十 前記九は、TF20の賃貸借料の形式を取りつつも、実際にはフィリップス・エレクトロン・オプティクス株式会社(現日本エフイー・アイ株式会社)にTF30の開発をさせていたが、会計検査院の指摘等により頓挫したため、TF20を買い取ることで、前記六の覚書の解消を日本エフイー・アイ株式会社と合意したというのが、内幕の真実なのではないか。政府の認識を明らかにされたい。

十一 以上を踏まえると、特許特別会計からTF20の賃貸借料等として支出された二億六千五百二十三万円は、本来の特許生物寄託制度にはほとんど役に立たない不当な支出であり、国の特別会計からの無駄遣いではないか。したがって、当時の関係者は厳しく処分されるべきではないか。それぞれ政府の認識を示されたい。

十二 従来は特許特別会計に組み入れられてきた特許生物の寄託手数料は、独立行政法人化により、直接産総研の収入とすることができるようになったため、特許特別会計から産総研への支出は、これまで国際寄託されてきた分のみとなり、今後漸減し、いずれゼロになると聞いている。これまで特許特別会計に長年蓄積されてきた特許生物の国際寄託手数料の総額はいくらか。また、特許特別会計から産総研に対しこれまでいくら支出されたのか。それぞれ明らかにされたい。

十三 一九九六年度から一九九八年度にかけて整備された生命工学工業技術研究所特許微生物寄託センターB棟の建設費及び施設整備費は、特許特別会計から支出されているが、その総額はいくらか明らかにされたい。

十四 これまで特許特別会計に収められた国際寄託分の手数料収入よりも、産総研に対して特許特別会計から既に支出された額が多いことは事実か明らかにされたい。

十五 前記十四が事実とすれば、その他の知的財産の出願料や特許料を支払ってきた者にとって、徐々に減額されるとはいえ、特別会計からの負担なしに特許生物寄託ができる体制が整っている以上、今後も引き続き特許特別会計から産総研に支出することは、許容できないのではないか。前払いされたから国の責任でという理由であれば、むしろ一般会計から支出するべきではないのか。政府の見解を示されたい。

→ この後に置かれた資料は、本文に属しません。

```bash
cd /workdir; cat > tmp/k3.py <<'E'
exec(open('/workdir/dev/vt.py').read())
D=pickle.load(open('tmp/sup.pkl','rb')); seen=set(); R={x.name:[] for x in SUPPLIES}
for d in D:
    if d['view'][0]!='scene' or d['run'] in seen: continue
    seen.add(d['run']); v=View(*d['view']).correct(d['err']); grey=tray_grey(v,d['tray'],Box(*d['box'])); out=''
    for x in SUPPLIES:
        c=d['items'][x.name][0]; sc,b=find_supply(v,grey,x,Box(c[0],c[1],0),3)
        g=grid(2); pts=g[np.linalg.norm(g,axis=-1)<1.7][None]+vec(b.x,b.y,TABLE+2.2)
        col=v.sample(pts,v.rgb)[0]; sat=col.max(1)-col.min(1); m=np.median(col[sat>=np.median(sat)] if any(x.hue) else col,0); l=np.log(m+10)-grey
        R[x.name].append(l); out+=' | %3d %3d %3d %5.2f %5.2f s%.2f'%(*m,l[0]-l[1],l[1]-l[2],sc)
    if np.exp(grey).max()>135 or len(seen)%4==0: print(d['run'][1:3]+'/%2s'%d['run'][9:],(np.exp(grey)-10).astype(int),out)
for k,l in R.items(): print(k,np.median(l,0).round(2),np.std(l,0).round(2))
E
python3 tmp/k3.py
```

十六 本年十月十七日に甘利経済産業大臣から、コンプライアンスの徹底のための体制整備等について指示が出され、十九日には第三者調査委員会を産総研内に設置するとの指示が出されているが、これは危険な病原菌の内規違反受託問題だけではなく、ここで指摘した産総研に対する特別会計からの不適切な支出の実態についても対象とし、徹底した調査の上、関係者の処分と、内部でこの問題を提起した者への感謝及び不当な扱いを行ったことに対する謝罪を国家として行うべきではないか。政府の見解を示されたい。

  右質問する。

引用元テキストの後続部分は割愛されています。